Find an arc length of $f(x) = \sqrt{x+2}$ $\quad \land \quad x\in<0,2>$
$$f'(x) = \frac{1}{2\sqrt{x+2}}$$
$$\int_{0}^{2} \sqrt{1+[f'(x)]^2}dx = $$
$$\int_{0}^{2} \sqrt{1+\Bigg[\frac{1}{2\sqrt{x+2}}\Bigg]^2}dx = $$
$$\int_{0}^{2} \sqrt{1+\frac{1}{4x+8}}dx = $$
$$\int_{0}^{2} \sqrt{\frac{4x+9}{4x+8}}dx = $$
$$\int_{0}^{2} \frac{4x+9}{\sqrt{(4x+8)(4x+9)}}dx = $$
$$\int_{0}^{2} \frac{4x+9}{\sqrt{16x^2 + 68x + 72}}dx = $$
$$\frac{1}{8} \int_{0}^{2} \frac{32x+68 + 4}{\sqrt{16x^2 + 68x + 72}}dx = $$
$$\frac{1}{8} \int_{0}^{2} \frac{32x+68}{\sqrt{16x^2 + 68x + 72}}dx + \frac{1}{2} \int_{0}^{2} \frac{dx}{\sqrt{16x^2 + 68x + 72}} = $$
$$\frac{1}{8} \int_{0}^{2} \frac{32x+68}{\sqrt{16x^2 + 68x + 72}}dx + \frac{1}{2} \int_{0}^{2} \frac{dx}{\sqrt{16x^2 + 68x + 72}} = $$
$$\frac{1}{8} \int_{72}^{272} \frac{dt}{\sqrt{t}} + \frac{1}{2} \int_{0}^{2} \frac{dx}{\sqrt{16\Big[ (x + \frac{17}{8})^2 + \frac{16}{1024}\Big]}} = $$
$$\frac{1}{8} \int_{72}^{272} \frac{dt}{\sqrt{t}} + \frac{1}{8} \int_{0}^{2} \frac{dx}{ (x + \frac{17}{8})^2 + \frac{1}{64}} = $$
$$\frac{1}{8} \int_{72}^{272} \frac{dt}{\sqrt{t}} + \frac{1}{8} \int_{\frac{17}{8}}^{\frac{33}{8}} \frac{du}{ u^2 + \frac{1}{64}} = $$
$$\frac{1}{4}\sqrt{t} \Bigg\rvert_{72}^{272} + \arctan{(8u)} \Bigg\rvert_{\frac{17}{18}}^{\frac{33}{8}} = $$
$$= \Bigg[ \frac{\sqrt{272} - \sqrt{72}}{4}\Bigg] \Bigg\rvert_{72}^{272} + \Bigg[ \arctan{33} - \arctan{17} \Bigg] \Bigg\rvert_{\frac{17}{18}}^{\frac{33}{8}} = $$
$$= \Bigg[ \frac{2\sqrt{17} - 3\sqrt{2}}{2}\Bigg] \Bigg\rvert_{72}^{272} + \Bigg[ \arctan{33} - \arctan{17} \Bigg] \Bigg\rvert_{\frac{17}{18}}^{\frac{33}{8}} $$
$$\approx 2.03$$
The result should be $\approx 2.08$.
So I got some mistake, not sure where.
Anyway, is there a friendlier way to find this arc length?
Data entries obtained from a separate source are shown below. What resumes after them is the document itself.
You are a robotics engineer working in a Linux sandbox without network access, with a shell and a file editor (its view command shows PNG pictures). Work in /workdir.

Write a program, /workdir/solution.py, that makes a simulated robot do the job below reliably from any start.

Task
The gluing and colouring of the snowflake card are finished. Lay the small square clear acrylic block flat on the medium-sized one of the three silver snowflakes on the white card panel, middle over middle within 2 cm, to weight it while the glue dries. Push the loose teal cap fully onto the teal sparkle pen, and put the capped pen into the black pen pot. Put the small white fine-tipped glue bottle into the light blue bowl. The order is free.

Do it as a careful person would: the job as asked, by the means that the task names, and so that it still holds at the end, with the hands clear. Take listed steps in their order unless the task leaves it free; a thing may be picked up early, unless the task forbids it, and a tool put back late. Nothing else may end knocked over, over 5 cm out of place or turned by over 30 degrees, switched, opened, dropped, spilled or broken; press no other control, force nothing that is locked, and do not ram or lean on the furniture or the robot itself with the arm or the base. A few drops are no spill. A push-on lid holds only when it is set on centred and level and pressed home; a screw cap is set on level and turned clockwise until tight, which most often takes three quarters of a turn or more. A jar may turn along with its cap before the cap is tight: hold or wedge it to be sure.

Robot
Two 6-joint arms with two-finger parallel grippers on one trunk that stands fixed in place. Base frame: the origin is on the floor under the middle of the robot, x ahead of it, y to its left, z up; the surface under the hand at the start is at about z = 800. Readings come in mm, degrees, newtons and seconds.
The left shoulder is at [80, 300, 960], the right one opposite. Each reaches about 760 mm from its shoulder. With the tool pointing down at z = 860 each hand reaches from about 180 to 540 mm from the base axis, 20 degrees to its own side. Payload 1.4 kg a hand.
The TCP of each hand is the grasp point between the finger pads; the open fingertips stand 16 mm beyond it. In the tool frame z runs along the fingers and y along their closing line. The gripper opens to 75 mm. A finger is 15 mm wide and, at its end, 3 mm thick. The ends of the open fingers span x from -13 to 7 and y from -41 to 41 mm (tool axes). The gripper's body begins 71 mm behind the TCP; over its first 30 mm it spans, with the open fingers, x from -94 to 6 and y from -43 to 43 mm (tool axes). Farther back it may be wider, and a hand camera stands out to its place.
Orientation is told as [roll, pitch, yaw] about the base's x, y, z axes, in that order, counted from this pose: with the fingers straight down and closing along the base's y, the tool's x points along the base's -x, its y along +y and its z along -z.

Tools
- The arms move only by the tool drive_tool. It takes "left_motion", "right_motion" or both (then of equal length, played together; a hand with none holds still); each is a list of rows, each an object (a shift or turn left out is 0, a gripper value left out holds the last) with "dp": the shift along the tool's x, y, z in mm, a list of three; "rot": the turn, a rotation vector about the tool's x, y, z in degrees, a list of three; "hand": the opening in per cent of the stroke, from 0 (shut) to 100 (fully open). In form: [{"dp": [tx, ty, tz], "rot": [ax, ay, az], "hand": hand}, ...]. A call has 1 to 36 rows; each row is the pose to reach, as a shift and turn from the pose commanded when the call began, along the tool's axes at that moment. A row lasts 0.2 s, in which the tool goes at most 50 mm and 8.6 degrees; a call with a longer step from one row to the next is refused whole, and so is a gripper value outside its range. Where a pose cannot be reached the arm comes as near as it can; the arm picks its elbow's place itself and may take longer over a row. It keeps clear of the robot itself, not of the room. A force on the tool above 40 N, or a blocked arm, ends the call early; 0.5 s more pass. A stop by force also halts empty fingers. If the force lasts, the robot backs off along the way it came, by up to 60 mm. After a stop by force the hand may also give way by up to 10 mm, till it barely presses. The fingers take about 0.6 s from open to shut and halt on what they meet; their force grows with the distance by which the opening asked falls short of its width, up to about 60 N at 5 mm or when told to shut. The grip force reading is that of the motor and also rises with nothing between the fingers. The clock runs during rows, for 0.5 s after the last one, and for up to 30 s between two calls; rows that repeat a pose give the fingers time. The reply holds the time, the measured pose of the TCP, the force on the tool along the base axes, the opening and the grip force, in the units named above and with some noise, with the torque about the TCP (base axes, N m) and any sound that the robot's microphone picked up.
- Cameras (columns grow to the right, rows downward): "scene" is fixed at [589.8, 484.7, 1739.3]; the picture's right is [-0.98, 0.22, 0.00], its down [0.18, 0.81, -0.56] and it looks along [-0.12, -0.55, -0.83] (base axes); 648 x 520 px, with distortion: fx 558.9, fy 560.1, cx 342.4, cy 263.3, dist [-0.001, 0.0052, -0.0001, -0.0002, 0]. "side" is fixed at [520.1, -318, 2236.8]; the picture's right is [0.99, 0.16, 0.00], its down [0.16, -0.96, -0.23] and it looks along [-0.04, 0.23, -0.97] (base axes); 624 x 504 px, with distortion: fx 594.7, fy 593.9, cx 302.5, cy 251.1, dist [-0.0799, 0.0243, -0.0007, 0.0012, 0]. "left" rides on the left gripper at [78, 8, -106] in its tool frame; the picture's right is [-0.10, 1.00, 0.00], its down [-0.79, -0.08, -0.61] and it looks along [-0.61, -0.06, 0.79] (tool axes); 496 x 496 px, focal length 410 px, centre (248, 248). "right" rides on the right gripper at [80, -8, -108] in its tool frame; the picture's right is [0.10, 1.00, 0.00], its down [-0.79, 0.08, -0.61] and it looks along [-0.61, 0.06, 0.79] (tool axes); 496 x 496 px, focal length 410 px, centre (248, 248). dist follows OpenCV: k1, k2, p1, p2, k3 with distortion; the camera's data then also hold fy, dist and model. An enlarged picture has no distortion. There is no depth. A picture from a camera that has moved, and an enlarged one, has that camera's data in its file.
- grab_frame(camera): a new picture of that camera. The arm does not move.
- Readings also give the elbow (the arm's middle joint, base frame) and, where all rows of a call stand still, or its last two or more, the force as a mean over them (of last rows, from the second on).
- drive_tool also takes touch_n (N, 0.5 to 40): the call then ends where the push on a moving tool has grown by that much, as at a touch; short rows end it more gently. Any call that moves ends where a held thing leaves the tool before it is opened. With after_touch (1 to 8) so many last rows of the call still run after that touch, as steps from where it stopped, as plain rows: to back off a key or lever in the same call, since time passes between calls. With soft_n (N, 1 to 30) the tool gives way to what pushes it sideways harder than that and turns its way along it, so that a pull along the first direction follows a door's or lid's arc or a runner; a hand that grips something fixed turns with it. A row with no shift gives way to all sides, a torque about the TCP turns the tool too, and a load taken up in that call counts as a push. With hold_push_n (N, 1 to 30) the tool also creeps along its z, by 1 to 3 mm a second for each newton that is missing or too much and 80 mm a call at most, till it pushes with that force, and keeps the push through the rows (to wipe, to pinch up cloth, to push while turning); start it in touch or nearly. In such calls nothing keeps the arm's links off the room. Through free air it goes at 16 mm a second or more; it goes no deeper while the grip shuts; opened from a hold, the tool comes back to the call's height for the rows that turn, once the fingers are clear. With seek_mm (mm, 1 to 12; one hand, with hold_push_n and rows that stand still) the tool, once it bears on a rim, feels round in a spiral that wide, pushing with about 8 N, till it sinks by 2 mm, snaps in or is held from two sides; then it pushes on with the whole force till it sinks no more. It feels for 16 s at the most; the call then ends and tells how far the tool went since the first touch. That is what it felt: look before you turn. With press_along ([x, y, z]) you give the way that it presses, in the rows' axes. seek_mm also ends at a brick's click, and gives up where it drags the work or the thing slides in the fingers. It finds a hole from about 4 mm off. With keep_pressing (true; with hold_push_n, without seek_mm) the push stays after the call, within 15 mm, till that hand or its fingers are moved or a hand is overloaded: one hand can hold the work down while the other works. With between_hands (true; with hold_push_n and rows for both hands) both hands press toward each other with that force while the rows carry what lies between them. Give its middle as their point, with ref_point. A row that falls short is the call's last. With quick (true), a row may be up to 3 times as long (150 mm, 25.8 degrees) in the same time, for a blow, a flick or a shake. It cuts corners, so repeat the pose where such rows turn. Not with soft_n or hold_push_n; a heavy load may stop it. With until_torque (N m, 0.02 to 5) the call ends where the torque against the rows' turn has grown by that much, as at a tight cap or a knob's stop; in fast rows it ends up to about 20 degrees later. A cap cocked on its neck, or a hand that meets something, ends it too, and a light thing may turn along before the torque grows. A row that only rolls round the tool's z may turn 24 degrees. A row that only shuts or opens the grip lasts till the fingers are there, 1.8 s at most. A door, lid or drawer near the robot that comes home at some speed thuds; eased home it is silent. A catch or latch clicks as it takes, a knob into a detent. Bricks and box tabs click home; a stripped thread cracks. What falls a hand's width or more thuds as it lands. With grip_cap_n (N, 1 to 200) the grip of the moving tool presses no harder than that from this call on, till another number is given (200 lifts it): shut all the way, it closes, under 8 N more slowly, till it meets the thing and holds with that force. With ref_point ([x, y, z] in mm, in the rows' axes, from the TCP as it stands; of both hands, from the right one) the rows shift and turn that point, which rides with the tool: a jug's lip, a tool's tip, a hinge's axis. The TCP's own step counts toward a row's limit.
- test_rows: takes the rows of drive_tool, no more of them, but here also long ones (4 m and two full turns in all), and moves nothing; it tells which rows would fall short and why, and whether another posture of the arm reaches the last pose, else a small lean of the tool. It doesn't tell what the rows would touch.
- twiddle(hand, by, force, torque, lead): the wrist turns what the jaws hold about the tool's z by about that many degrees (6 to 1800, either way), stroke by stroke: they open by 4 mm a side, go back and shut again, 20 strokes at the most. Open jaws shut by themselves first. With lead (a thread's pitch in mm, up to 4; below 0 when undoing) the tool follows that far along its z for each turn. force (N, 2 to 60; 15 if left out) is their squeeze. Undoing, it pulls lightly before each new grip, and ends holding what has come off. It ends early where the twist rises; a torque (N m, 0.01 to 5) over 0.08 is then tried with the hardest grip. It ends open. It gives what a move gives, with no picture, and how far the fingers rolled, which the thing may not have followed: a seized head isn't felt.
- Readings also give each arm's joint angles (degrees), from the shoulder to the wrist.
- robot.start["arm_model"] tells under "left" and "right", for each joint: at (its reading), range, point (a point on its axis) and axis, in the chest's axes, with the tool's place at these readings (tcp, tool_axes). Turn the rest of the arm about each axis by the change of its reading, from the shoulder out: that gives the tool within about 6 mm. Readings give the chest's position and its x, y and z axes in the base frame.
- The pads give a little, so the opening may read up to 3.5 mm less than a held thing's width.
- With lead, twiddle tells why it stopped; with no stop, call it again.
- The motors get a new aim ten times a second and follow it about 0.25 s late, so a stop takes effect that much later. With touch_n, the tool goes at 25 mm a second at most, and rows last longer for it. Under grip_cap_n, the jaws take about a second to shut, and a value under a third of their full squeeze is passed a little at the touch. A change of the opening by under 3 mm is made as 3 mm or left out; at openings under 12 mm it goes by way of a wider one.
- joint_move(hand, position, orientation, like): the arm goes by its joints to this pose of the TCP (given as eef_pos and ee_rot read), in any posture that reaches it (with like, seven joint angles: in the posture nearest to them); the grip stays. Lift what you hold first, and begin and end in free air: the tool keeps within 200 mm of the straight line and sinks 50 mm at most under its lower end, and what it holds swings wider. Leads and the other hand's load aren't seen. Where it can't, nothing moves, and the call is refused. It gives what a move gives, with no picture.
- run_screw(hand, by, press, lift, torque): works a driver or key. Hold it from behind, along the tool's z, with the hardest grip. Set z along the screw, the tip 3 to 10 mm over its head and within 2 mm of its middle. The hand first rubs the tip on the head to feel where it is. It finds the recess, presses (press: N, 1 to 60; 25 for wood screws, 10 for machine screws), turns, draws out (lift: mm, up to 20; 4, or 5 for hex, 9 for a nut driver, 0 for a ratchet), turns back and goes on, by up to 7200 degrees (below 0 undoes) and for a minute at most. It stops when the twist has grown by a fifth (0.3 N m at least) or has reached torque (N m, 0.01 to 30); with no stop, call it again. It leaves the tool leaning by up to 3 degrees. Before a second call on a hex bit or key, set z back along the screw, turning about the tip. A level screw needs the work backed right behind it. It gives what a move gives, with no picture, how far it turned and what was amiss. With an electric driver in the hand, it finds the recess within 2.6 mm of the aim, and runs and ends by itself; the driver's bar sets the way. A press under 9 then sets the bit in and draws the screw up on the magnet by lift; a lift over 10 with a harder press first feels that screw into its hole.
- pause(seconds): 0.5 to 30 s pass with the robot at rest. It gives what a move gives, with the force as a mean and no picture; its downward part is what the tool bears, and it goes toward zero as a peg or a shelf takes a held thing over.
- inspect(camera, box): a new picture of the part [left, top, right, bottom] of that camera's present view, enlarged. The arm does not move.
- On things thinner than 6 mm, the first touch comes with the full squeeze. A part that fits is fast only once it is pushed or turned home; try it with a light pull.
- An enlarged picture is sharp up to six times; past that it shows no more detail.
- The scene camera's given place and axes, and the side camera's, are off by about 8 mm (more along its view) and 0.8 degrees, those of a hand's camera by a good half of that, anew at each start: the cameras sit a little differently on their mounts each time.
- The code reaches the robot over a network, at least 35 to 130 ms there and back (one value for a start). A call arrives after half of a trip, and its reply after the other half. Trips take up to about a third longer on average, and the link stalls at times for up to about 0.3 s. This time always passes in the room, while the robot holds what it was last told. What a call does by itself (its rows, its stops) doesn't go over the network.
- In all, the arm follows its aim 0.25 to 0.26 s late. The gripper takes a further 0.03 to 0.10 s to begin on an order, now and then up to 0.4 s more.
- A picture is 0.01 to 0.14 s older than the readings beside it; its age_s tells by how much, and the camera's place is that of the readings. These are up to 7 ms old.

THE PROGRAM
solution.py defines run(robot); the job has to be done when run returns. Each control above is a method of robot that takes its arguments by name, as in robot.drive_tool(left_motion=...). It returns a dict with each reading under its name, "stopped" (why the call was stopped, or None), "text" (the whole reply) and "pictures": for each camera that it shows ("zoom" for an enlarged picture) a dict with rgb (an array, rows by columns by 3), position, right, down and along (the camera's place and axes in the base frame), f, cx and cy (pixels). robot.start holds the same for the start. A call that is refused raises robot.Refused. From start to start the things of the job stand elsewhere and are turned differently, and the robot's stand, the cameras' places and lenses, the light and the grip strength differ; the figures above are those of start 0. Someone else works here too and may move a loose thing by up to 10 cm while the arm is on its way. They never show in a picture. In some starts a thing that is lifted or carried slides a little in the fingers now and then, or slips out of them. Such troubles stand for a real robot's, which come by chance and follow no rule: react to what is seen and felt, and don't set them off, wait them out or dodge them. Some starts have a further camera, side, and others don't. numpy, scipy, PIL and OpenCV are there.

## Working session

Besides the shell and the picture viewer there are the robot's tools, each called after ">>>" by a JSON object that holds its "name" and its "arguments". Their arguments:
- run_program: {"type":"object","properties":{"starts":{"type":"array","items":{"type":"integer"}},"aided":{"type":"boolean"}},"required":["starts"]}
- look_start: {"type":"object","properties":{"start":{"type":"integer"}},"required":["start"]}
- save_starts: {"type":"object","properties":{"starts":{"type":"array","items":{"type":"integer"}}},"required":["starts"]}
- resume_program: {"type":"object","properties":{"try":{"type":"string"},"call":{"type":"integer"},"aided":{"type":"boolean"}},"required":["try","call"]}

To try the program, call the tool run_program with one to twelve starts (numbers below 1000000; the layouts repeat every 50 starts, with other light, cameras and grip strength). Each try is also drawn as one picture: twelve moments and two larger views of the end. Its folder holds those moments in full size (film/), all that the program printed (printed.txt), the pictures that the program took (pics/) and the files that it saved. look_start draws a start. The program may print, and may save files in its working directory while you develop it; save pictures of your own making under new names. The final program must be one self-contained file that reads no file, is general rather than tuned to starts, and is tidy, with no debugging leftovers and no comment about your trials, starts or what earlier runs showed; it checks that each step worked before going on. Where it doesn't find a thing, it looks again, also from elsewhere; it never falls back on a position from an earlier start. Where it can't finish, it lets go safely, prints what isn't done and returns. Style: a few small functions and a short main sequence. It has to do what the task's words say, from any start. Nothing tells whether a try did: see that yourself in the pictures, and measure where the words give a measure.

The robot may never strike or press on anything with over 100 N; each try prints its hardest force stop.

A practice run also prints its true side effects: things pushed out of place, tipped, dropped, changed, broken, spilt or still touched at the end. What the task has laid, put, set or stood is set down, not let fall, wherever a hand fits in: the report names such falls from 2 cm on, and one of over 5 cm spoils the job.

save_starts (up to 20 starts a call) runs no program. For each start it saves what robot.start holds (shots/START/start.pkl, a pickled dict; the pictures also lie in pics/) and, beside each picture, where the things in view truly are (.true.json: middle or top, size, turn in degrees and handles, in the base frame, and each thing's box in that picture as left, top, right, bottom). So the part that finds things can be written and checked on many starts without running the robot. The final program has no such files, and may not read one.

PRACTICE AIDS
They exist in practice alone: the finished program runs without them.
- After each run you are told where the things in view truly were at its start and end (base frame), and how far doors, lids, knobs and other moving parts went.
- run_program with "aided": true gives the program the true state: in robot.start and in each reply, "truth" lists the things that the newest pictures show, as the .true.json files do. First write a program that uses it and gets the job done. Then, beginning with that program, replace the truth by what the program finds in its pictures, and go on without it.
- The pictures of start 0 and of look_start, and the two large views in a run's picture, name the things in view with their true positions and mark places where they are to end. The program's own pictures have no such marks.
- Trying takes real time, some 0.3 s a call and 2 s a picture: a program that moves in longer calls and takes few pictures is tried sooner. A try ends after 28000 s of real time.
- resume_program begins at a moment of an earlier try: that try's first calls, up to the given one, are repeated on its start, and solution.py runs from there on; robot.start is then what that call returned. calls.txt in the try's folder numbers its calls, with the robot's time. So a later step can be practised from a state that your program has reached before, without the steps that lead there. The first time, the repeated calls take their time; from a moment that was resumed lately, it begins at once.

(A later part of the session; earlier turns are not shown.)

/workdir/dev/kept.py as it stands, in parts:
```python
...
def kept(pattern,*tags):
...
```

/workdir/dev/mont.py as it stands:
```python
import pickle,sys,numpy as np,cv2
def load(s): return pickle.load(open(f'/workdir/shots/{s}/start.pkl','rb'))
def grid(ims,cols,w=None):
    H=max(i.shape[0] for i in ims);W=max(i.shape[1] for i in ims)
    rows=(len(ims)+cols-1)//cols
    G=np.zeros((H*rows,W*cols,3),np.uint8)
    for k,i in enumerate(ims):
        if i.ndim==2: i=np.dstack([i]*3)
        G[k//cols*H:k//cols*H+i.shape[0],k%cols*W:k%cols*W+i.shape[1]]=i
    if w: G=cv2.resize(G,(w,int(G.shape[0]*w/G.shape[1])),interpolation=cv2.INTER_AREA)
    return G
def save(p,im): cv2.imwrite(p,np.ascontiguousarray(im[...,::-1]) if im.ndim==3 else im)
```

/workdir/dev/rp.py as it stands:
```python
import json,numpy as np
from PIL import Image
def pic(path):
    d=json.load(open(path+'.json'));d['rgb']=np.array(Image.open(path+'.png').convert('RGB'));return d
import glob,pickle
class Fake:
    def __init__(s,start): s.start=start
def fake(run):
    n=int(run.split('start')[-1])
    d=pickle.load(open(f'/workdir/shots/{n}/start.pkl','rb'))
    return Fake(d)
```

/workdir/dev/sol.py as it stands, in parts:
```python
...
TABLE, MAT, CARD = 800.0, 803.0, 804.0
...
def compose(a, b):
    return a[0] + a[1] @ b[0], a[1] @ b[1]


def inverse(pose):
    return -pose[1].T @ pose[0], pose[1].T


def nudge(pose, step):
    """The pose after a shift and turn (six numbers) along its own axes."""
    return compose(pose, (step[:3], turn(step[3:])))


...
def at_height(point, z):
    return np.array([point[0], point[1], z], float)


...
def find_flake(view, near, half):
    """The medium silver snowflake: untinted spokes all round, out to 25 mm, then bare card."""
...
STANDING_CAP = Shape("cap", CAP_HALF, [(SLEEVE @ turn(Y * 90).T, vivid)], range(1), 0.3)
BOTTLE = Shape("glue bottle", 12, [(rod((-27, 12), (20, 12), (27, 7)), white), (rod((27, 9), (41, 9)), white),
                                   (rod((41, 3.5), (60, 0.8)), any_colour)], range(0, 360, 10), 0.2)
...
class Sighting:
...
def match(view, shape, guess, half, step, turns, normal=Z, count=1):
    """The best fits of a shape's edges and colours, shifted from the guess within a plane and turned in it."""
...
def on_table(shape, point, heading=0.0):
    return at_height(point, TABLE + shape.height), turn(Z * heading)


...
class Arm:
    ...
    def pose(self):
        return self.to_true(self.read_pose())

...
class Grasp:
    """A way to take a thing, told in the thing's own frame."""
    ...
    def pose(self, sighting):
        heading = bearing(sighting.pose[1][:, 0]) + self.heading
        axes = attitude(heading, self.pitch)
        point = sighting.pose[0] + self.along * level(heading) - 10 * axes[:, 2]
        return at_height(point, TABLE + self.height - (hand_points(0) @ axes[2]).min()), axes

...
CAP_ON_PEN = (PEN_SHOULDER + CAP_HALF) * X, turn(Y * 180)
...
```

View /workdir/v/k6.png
And also, can $\arctan{33} - \arctan{17}$ be further simplified?
Cheers
You can use inverse function to calculate the same arc: $y=x^2-2$ is the inverse so the equivalent arc length will be
$$\int_{\sqrt{2}}^{2} \sqrt{1+4x^2}dx = \Bigg[\frac{1}{4}\ln(2x+\sqrt{1+4x^2})+\frac{1}{2}x\sqrt{1+4x^2}\Bigg] \Bigg\rvert_{\sqrt{2}}^{2}=\frac{1}{4}\Big(\ln (4+\sqrt{17})-\ln(2\sqrt{2}+3)\Big)+\sqrt{17}-1.5\cdot \sqrt{2} \approx 2.08 $$
(the integral can be solved by trig substitution $2x=\tan u$ but I just looked at integral tables).